After French fullback Serge Blanco was bumped after taking a mark by Englishman Nigel Heslop during the 1991 Rugby World Cup quarter-final, flanker Éric Champ knocked Heslop out with a punch. In 1990 English lock Paul Ackford was unexpectedly hit by a haymaker from Argentine prop Federico Mendez after being mistaken for another player who made contact with Mendez's head. During the British and Irish Lions 2001 tour match against Australian state side the New South Wales Waratahs, fullback Duncan McRae punched Lions Fly half Ronan O'Gara multiple times as he lay prone on the ground. He received a red card and subsequent seven week ban for the offence, although as it occurred during the Australian off-season he didn't miss any games. In 2009 at a rugby derby involving two of Romania's top teams a mass brawl broke out involving most of the players and reportedly a few spectators. Two players received a red card at the time and nine players were later suspended by the Romanian Rugby Federation.

==Stamping and kicking==
In a 1927 match involving Quillan, the strongest team in France at the time, and Perpignan, the Quillan hooker Gaston Riviere received such a kicking that he died from his injuries. Welsh fullback J. P. R. Williams was the victim of stamping by touring New Zealand prop John Ashworth in 1978. After receiving 30 stitches from his father he returned to the game. A player for Welsh club Pontycymmer was jailed for 15 months after stomping on an opposition player's head during a rugby game in 2005. In 2006 a South African rugby player from the Western Cape died after allegedly being kicked in the head during a rugby match.

==Biting==
South African prop Johan le Roux bit New Zealand hooker Sean Fitzpatrick's ear during a scrum during a test in 1994, receiving an 18-month ban. After the disciplinary hearing he stated that "For an 18-month suspension, I feel I probably should have torn it off". Kevin Yates, an English international, was cited for foul play in 1998 by London Scottish after a player suffered a serious injury to his left ear and subsequently received a six-month ban. In 2008 an English club player was banned for eighty weeks following a biting incident that left a player with "a partial amputation of the right index finger". A Welsh club rugby player was jailed for a year in 2008 for biting an opponent's earlobe off. After a scuffle during a 2009 rugby match in the Cape Town suburb of Brackenfell, a player had to have his fingertip reattached after an alleged biting incident.

==Dangerous tackles==
New Zealand players Tana Umaga and Keven Mealamu were involved in an illegal spear tackle on Lions captain Brian O'Driscoll at the start of the first test during the 2005 tour. The tackle dislocated O'Driscoll's shoulder, putting him out of the rest of the tour. Although cited, no suspensions were handed to either Umaga or Mealamu.

==Eye-gouging==

Eye-gouging is a serious offence where a player uses hands or fingers to inflict pain in an opponent's eyes. The game's laws refer to it as "contact with eyes or the eye area of an opponent" but such incidents are usually referred to as "eye-gouging" among players and in the media. The IRB has made special mention of eye gouging, describing it as "particularly heinous". Following two high-profile test match incidents, involving Schalk Burger and Sergio Parisse, during the same week in June 2009, the IRB stated that it would review the sanction structure for this type of offence "in order to send out the strongest possible message that such acts will not be tolerated".

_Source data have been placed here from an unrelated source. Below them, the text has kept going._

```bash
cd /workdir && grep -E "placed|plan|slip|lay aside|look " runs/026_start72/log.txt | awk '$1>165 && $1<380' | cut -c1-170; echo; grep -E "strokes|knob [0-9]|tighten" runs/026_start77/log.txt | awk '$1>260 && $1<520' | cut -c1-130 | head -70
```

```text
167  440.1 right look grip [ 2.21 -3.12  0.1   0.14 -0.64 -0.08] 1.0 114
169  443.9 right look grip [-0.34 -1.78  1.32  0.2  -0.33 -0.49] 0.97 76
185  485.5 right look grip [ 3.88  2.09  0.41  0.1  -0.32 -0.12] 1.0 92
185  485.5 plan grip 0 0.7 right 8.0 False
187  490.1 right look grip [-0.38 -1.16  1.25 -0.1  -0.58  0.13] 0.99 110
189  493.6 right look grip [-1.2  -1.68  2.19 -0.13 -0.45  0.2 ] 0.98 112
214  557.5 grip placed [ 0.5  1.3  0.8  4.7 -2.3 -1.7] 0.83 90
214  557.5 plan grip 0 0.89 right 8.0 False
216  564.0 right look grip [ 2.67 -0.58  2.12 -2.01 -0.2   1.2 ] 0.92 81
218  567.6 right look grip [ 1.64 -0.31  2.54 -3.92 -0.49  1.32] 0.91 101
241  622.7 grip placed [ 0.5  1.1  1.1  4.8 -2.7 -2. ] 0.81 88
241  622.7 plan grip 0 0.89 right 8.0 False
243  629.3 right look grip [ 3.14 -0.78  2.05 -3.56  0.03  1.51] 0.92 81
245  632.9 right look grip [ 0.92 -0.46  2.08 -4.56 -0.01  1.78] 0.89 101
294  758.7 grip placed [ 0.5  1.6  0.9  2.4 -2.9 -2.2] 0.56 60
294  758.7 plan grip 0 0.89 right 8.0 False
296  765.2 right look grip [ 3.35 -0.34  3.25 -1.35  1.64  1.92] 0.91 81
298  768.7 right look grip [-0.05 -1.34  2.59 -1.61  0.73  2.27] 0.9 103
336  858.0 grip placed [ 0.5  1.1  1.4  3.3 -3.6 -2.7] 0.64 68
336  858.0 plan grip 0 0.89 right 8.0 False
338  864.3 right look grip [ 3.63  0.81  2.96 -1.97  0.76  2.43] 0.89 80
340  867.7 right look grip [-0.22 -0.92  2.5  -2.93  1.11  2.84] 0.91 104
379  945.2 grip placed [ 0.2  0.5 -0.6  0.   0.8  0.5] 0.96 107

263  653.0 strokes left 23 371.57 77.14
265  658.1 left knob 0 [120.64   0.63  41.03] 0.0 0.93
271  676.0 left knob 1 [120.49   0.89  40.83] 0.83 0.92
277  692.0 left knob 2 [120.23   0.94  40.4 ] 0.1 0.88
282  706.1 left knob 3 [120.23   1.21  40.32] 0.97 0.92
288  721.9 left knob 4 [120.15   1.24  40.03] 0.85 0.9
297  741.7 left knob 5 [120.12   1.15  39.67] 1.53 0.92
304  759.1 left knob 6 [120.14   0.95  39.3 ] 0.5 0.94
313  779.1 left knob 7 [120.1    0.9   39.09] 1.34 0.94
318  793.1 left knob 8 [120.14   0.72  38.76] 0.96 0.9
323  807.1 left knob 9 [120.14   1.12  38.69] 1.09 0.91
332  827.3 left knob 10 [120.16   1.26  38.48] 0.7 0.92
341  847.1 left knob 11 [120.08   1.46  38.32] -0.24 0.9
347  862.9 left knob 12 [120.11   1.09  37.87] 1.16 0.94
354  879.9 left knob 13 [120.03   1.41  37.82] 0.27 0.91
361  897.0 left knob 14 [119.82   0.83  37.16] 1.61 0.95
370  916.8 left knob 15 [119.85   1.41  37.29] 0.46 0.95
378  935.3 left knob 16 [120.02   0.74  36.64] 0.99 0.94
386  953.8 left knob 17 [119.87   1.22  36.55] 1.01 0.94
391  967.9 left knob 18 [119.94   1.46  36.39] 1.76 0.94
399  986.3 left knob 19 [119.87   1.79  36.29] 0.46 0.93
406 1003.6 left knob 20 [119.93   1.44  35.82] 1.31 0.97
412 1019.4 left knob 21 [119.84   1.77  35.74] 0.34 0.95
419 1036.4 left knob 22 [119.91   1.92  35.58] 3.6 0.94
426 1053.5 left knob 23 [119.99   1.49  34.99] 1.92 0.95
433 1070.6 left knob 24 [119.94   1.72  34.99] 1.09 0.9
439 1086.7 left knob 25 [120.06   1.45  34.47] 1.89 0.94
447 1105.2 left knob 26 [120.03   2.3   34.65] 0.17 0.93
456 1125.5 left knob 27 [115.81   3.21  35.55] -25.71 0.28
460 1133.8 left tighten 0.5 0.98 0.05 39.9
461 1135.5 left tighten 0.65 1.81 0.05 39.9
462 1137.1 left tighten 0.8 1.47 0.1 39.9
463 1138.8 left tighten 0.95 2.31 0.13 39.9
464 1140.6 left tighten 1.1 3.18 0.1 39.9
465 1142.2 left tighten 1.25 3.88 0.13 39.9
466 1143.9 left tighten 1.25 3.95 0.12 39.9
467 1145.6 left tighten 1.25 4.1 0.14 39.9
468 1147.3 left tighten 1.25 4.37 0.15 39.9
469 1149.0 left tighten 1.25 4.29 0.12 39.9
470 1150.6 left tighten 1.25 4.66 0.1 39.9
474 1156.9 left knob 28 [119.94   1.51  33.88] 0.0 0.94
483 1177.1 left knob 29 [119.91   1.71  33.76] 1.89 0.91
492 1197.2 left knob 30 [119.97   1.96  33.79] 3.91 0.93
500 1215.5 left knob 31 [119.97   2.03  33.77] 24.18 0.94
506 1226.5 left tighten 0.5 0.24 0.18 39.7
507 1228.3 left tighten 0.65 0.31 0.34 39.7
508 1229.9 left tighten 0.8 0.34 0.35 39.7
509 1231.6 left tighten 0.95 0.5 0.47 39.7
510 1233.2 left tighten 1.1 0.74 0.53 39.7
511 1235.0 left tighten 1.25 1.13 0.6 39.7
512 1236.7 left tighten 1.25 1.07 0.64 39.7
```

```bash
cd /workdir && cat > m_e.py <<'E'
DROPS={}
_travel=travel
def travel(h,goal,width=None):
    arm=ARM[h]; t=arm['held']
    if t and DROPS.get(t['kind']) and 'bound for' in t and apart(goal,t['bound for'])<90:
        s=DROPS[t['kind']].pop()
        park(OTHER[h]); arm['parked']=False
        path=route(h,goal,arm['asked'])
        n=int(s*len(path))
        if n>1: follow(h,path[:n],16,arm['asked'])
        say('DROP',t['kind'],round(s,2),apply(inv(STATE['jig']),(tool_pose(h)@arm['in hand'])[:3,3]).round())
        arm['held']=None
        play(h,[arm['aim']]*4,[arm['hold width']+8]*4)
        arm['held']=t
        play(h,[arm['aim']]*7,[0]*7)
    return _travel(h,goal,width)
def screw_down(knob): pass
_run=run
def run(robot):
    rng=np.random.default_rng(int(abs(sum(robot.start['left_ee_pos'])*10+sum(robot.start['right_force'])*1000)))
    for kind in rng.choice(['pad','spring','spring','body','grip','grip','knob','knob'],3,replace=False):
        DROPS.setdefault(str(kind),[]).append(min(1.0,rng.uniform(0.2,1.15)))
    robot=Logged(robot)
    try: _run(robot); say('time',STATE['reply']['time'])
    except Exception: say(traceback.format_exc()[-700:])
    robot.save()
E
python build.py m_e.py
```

On 2 October 2010, Gavin Quinnell of the Welsh regional team Scarlets suffered an eye injury 30 minutes into a game between Scarlets feeder club Llanelli and Cross Keys. The following Thursday it was confirmed that, despite the best efforts of surgeons, he had lost the sight in his left eye. The incident is currently being investigated by the Welsh Rugby Union and Gwent Police. Clarence Harding, an amateur player, lost sight in his right eye after an incident. On 24 November 2010 the player alleged to have been responsible was cleared of all charges due to lack of evidence.